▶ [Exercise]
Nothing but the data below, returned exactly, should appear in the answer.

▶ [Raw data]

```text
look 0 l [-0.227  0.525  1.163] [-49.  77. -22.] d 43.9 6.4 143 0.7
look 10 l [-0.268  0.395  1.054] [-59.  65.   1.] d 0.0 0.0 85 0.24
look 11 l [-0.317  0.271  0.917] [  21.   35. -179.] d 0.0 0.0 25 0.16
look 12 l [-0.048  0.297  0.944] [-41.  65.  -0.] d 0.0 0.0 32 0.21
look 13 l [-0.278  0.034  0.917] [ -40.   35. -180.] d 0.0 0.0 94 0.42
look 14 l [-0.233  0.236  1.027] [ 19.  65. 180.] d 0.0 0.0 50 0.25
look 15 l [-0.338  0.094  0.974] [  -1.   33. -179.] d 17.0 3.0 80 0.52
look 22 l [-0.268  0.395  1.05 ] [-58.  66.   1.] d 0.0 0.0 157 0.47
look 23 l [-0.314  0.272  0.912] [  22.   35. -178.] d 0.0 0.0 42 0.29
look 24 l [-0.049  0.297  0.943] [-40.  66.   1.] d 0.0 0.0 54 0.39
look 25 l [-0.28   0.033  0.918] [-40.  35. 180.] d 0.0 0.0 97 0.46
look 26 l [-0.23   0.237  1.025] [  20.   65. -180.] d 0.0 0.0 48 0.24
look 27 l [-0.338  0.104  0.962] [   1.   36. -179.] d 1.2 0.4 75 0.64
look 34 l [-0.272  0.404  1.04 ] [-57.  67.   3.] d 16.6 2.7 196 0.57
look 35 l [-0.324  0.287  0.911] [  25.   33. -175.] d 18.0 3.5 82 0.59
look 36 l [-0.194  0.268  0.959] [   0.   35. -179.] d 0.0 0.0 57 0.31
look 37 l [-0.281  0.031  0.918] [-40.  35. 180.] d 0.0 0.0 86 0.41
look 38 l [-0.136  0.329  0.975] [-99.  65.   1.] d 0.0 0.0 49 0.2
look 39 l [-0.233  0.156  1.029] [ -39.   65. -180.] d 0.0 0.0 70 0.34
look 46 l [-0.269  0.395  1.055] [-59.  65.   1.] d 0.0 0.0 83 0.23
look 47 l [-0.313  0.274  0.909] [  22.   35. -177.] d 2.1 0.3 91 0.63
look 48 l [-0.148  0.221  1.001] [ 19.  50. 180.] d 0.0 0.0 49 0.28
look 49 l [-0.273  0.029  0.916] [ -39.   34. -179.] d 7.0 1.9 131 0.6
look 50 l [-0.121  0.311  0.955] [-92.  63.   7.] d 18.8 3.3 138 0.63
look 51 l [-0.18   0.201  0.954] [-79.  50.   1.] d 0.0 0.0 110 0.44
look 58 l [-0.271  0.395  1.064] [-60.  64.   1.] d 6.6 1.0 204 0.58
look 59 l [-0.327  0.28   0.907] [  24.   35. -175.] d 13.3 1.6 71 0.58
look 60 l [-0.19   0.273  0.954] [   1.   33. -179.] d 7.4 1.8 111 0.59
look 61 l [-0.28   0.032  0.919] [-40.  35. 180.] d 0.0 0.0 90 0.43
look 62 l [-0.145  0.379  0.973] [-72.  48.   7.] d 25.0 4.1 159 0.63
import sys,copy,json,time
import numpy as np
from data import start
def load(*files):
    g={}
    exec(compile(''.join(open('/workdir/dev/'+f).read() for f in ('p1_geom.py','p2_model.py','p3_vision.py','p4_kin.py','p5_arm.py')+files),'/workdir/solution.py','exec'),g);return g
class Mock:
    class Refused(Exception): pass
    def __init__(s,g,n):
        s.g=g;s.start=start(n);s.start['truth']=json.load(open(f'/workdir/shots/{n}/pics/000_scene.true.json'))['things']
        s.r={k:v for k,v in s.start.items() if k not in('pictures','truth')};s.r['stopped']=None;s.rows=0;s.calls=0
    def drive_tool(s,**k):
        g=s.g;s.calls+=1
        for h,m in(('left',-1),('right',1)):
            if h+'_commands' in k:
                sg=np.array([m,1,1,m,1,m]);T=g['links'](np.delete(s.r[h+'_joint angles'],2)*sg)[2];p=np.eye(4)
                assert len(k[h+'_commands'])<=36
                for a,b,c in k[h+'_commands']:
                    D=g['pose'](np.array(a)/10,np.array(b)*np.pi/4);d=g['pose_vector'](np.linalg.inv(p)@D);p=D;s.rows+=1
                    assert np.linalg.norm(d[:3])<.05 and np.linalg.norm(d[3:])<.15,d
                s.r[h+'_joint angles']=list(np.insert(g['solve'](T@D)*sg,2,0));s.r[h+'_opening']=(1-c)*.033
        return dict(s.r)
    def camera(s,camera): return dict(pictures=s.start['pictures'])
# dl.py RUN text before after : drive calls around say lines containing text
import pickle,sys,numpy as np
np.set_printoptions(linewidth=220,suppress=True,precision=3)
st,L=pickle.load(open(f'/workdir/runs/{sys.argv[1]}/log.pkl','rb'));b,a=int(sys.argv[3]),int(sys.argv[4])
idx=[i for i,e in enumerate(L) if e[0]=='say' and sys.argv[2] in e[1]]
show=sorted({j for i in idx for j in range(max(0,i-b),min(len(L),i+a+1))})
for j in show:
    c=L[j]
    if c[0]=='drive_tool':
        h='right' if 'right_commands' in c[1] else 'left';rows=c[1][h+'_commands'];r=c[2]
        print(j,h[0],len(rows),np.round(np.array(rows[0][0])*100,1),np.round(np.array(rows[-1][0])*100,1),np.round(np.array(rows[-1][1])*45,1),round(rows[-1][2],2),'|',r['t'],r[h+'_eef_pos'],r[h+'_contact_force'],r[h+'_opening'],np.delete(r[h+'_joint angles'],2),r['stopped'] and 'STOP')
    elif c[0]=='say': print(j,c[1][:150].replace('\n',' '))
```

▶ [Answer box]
```text
look 0 l [-0.227  0.525  1.163] [-49.  77. -22.] d 43.9 6.4 143 0.7
look 10 l [-0.268  0.395  1.054] [-59.  65.   1.] d 0.0 0.0 85 0.24
look 11 l [-0.317  0.271  0.917] [  21.   35. -179.] d 0.0 0.0 25 0.16
look 12 l [-0.048  0.297  0.944] [-41.  65.  -0.] d 0.0 0.0 32 0.21
look 13 l [-0.278  0.034  0.917] [ -40.   35. -180.] d 0.0 0.0 94 0.42
look 14 l [-0.233  0.236  1.027] [ 19.  65. 180.] d 0.0 0.0 50 0.25
look 15 l [-0.338  0.094  0.974] [  -1.   33. -179.] d 17.0 3.0 80 0.52
look 22 l [-0.268  0.395  1.05 ] [-58.  66.   1.] d 0.0 0.0 157 0.47
look 23 l [-0.314  0.272  0.912] [  22.   35. -178.] d 0.0 0.0 42 0.29
look 24 l [-0.049  0.297  0.943] [-40.  66.   1.] d 0.0 0.0 54 0.39
look 25 l [-0.28   0.033  0.918] [-40.  35. 180.] d 0.0 0.0 97 0.46
look 26 l [-0.23   0.237  1.025] [  20.   65. -180.] d 0.0 0.0 48 0.24
look 27 l [-0.338  0.104  0.962] [   1.   36. -179.] d 1.2 0.4 75 0.64
look 34 l [-0.272  0.404  1.04 ] [-57.  67.   3.] d 16.6 2.7 196 0.57
look 35 l [-0.324  0.287  0.911] [  25.   33. -175.] d 18.0 3.5 82 0.59
look 36 l [-0.194  0.268  0.959] [   0.   35. -179.] d 0.0 0.0 57 0.31
look 37 l [-0.281  0.031  0.918] [-40.  35. 180.] d 0.0 0.0 86 0.41
look 38 l [-0.136  0.329  0.975] [-99.  65.   1.] d 0.0 0.0 49 0.2
look 39 l [-0.233  0.156  1.029] [ -39.   65. -180.] d 0.0 0.0 70 0.34
look 46 l [-0.269  0.395  1.055] [-59.  65.   1.] d 0.0 0.0 83 0.23
look 47 l [-0.313  0.274  0.909] [  22.   35. -177.] d 2.1 0.3 91 0.63
look 48 l [-0.148  0.221  1.001] [ 19.  50. 180.] d 0.0 0.0 49 0.28
look 49 l [-0.273  0.029  0.916] [ -39.   34. -179.] d 7.0 1.9 131 0.6
look 50 l [-0.121  0.311  0.955] [-92.  63.   7.] d 18.8 3.3 138 0.63
look 51 l [-0.18   0.201  0.954] [-79.  50.   1.] d 0.0 0.0 110 0.44
look 58 l [-0.271  0.395  1.064] [-60.  64.   1.] d 6.6 1.0 204 0.58
look 59 l [-0.327  0.28   0.907] [  24.   35. -175.] d 13.3 1.6 71 0.58
look 60 l [-0.19   0.273  0.954] [   1.   33. -179.] d 7.4 1.8 111 0.59
look 61 l [-0.28   0.032  0.919] [-40.  35. 180.] d 0.0 0.0 90 0.43
look 62 l [-0.145  0.379  0.973] [-72.  48.   7.] d 25.0 4.1 159 0.63
import sys,copy,json,time
import numpy as np
from data import start
def load(*files):
    g={}
    exec(compile(''.join(open('/workdir/dev/'+f).read() for f in ('p1_geom.py','p2_model.py','p3_vision.py','p4_kin.py','p5_arm.py')+files),'/workdir/solution.py','exec'),g);return g
class Mock:
    class Refused(Exception): pass
    def __init__(s,g,n):
        s.g=g;s.start=start(n);s.start['truth']=json.load(open(f'/workdir/shots/{n}/pics/000_scene.true.json'))['things']
        s.r={k:v for k,v in s.start.items() if k not in('pictures','truth')};s.r['stopped']=None;s.rows=0;s.calls=0
    def drive_tool(s,**k):
        g=s.g;s.calls+=1
        for h,m in(('left',-1),('right',1)):
            if h+'_commands' in k:
                sg=np.array([m,1,1,m,1,m]);T=g['links'](np.delete(s.r[h+'_joint angles'],2)*sg)[2];p=np.eye(4)
                assert len(k[h+'_commands'])<=36
                for a,b,c in k[h+'_commands']:
                    D=g['pose'](np.array(a)/10,np.array(b)*np.pi/4);d=g['pose_vector'](np.linalg.inv(p)@D);p=D;s.rows+=1
                    assert np.linalg.norm(d[:3])<.05 and np.linalg.norm(d[3:])<.15,d
                s.r[h+'_joint angles']=list(np.insert(g['solve'](T@D)*sg,2,0));s.r[h+'_opening']=(1-c)*.033
        return dict(s.r)
    def camera(s,camera): return dict(pictures=s.start['pictures'])
# dl.py RUN text before after : drive calls around say lines containing text
import pickle,sys,numpy as np
np.set_printoptions(linewidth=220,suppress=True,precision=3)
st,L=pickle.load(open(f'/workdir/runs/{sys.argv[1]}/log.pkl','rb'));b,a=int(sys.argv[3]),int(sys.argv[4])
idx=[i for i,e in enumerate(L) if e[0]=='say' and sys.argv[2] in e[1]]
show=sorted({j for i in idx for j in range(max(0,i-b),min(len(L),i+a+1))})
for j in show:
    c=L[j]
    if c[0]=='drive_tool':
        h='right' if 'right_commands' in c[1] else 'left';rows=c[1][h+'_commands'];r=c[2]
        print(j,h[0],len(rows),np.round(np.array(rows[0][0])*100,1),np.round(np.array(rows[-1][0])*100,1),np.round(np.array(rows[-1][1])*45,1),round(rows[-1][2],2),'|',r['t'],r[h+'_eef_pos'],r[h+'_contact_force'],r[h+'_opening'],np.delete(r[h+'_joint angles'],2),r['stopped'] and 'STOP')
    elif c[0]=='say': print(j,c[1][:150].replace('\n',' '))
```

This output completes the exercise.